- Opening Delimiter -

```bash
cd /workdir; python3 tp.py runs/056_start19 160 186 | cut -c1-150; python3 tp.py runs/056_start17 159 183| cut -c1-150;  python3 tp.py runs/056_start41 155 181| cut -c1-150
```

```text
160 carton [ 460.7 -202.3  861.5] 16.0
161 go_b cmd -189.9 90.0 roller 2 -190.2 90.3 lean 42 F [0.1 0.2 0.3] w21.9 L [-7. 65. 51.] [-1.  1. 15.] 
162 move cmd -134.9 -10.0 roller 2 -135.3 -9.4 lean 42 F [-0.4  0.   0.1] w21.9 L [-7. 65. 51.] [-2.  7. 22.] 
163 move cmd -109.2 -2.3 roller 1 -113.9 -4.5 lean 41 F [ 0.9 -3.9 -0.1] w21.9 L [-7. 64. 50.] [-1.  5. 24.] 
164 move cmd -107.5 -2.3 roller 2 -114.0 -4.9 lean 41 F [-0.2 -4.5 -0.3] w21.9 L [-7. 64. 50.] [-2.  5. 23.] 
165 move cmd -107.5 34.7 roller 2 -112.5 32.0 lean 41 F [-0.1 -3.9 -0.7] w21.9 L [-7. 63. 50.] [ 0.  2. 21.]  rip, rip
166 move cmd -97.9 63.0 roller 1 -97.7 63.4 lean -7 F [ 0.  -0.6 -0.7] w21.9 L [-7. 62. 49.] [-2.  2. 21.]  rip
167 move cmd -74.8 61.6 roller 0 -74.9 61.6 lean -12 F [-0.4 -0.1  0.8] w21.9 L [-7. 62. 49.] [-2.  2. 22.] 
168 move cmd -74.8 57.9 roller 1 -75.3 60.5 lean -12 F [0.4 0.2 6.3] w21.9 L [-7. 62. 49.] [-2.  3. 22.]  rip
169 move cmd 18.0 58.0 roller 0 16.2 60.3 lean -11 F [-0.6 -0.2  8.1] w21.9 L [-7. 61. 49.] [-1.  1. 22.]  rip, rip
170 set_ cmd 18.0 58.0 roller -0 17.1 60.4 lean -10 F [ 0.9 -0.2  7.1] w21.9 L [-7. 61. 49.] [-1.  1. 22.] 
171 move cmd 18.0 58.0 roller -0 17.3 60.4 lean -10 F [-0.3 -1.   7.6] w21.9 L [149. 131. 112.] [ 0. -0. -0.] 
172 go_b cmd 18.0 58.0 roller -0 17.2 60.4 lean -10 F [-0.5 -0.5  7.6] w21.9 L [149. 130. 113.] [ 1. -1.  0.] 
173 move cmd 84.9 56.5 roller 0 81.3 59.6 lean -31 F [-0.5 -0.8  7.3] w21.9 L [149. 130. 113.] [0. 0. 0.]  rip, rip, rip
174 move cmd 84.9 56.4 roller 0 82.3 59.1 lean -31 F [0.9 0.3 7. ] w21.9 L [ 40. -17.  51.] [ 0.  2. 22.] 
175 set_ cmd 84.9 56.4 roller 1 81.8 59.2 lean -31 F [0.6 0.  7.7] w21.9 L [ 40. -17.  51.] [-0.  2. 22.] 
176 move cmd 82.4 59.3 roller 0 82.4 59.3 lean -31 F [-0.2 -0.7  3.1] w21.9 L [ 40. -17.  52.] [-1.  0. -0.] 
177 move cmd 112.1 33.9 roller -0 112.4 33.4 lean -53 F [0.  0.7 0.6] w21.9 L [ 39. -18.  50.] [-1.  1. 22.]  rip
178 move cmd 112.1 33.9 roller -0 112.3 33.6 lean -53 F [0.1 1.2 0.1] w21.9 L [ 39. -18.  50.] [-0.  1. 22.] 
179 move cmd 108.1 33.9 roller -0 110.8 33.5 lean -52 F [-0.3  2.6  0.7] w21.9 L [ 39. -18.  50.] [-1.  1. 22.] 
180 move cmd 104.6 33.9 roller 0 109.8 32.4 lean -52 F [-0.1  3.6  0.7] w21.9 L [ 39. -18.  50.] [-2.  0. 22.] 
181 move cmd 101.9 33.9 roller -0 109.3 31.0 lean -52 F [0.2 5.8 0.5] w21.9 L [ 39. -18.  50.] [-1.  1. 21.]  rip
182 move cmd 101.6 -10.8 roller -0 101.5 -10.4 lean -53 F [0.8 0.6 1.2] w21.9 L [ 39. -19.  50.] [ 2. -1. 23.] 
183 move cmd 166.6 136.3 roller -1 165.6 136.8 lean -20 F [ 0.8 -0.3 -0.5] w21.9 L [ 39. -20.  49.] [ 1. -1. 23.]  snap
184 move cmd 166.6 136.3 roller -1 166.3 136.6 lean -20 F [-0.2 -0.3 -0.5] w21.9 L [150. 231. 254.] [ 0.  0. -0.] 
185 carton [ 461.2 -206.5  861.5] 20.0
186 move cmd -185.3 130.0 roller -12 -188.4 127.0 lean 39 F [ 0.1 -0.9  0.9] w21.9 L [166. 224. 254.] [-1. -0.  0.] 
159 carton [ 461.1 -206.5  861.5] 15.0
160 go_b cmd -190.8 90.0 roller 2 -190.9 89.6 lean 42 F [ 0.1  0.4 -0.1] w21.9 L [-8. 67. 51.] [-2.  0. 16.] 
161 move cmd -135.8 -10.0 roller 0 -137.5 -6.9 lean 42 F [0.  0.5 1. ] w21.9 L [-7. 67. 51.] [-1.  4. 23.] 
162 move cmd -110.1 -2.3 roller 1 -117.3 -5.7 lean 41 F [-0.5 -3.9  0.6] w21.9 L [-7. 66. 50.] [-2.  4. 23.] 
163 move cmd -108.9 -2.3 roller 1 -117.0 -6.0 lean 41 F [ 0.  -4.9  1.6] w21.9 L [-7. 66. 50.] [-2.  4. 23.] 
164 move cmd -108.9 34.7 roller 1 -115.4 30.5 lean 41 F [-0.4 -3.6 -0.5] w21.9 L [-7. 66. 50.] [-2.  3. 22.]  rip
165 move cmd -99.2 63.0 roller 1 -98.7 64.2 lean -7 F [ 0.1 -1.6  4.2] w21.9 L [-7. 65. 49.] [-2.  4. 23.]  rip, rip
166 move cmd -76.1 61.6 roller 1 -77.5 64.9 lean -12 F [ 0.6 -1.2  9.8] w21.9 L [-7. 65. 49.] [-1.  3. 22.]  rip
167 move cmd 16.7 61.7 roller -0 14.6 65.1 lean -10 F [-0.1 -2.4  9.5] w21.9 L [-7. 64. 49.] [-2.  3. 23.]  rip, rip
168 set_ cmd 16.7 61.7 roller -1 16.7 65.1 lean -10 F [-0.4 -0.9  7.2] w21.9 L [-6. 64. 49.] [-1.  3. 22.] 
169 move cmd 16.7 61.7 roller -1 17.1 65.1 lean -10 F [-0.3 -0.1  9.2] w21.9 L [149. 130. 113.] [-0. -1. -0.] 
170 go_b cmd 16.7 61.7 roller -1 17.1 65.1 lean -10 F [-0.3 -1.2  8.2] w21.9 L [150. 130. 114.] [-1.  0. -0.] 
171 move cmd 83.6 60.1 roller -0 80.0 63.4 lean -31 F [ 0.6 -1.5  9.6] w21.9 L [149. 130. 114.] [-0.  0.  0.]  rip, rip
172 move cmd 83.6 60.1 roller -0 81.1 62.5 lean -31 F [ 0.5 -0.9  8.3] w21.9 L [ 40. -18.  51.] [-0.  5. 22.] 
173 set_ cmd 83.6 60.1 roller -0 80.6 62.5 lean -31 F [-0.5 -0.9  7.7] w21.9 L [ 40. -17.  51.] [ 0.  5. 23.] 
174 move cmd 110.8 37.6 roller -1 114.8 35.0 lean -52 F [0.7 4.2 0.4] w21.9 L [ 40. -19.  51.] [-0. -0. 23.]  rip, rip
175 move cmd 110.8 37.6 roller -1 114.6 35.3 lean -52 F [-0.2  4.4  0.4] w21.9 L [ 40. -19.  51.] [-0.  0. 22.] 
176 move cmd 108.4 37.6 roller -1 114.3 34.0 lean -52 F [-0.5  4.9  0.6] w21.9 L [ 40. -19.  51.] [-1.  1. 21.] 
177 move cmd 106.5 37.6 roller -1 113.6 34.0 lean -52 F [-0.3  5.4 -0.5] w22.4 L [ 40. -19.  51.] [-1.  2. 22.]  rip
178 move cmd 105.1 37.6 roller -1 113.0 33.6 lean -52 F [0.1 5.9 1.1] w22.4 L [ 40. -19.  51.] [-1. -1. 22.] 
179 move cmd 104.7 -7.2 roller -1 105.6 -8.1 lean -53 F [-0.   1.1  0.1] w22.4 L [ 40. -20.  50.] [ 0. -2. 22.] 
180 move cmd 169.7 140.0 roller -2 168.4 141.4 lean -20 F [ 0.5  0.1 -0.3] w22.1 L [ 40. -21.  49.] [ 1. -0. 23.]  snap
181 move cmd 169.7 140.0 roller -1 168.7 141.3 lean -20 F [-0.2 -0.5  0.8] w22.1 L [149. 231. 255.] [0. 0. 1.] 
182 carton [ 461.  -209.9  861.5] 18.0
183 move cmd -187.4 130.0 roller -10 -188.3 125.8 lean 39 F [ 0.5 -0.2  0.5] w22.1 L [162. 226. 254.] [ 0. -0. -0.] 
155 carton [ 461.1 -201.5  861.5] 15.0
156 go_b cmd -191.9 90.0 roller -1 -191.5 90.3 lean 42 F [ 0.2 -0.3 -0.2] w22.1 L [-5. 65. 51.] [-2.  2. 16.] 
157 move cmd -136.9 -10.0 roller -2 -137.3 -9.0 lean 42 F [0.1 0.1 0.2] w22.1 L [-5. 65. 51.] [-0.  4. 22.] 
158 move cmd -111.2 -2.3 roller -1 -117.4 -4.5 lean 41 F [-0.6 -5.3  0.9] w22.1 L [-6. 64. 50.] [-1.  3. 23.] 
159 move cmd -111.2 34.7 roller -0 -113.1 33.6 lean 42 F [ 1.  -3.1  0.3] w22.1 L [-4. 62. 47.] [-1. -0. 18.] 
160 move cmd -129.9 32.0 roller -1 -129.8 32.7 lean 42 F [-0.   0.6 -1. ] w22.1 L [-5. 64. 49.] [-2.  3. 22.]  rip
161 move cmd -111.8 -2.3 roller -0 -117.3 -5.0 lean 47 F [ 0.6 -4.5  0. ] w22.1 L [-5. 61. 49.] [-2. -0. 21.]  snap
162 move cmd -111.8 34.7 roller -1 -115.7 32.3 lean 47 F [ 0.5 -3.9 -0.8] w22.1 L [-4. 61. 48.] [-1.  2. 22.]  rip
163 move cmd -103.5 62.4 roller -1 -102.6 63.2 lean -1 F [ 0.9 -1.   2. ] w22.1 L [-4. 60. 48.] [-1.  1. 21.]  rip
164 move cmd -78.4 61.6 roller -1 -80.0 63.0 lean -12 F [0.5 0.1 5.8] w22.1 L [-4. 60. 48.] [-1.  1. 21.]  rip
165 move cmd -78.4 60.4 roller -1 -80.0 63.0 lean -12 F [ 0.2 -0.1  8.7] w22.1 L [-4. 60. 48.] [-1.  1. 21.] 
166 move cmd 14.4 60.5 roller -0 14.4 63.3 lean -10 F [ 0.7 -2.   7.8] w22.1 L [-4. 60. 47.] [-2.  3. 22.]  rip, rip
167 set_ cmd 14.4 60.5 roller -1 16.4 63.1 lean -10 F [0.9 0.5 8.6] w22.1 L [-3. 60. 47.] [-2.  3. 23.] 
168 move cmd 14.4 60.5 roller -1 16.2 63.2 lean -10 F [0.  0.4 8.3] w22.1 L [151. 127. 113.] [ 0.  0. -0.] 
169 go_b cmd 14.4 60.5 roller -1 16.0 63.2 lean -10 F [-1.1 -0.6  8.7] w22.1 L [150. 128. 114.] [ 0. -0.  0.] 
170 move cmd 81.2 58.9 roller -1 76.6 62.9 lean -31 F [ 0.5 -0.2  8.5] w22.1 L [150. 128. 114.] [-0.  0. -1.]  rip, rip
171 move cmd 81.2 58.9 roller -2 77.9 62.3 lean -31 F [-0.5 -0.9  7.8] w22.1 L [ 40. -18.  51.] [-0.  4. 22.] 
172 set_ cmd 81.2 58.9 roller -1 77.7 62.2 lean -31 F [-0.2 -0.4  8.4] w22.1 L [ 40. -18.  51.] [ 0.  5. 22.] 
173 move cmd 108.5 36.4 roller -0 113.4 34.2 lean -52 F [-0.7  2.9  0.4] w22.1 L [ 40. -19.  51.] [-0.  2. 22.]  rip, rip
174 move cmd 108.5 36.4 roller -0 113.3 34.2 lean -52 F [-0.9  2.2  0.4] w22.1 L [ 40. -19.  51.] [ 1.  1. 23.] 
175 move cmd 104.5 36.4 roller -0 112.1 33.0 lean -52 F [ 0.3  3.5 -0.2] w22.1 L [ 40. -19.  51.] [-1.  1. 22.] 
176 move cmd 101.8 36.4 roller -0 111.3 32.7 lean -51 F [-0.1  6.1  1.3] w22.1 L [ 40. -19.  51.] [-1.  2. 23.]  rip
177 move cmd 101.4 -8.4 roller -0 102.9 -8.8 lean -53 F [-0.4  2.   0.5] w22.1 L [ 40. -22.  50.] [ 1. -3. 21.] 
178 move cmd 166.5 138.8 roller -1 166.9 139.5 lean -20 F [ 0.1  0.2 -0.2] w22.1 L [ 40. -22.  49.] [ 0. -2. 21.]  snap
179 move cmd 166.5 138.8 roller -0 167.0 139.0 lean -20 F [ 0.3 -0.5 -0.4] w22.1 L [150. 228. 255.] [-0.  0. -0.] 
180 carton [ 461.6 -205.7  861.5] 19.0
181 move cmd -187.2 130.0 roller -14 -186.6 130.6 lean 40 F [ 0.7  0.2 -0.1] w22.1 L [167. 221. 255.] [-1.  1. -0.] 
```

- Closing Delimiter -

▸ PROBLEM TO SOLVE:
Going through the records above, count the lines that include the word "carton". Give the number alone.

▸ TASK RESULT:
6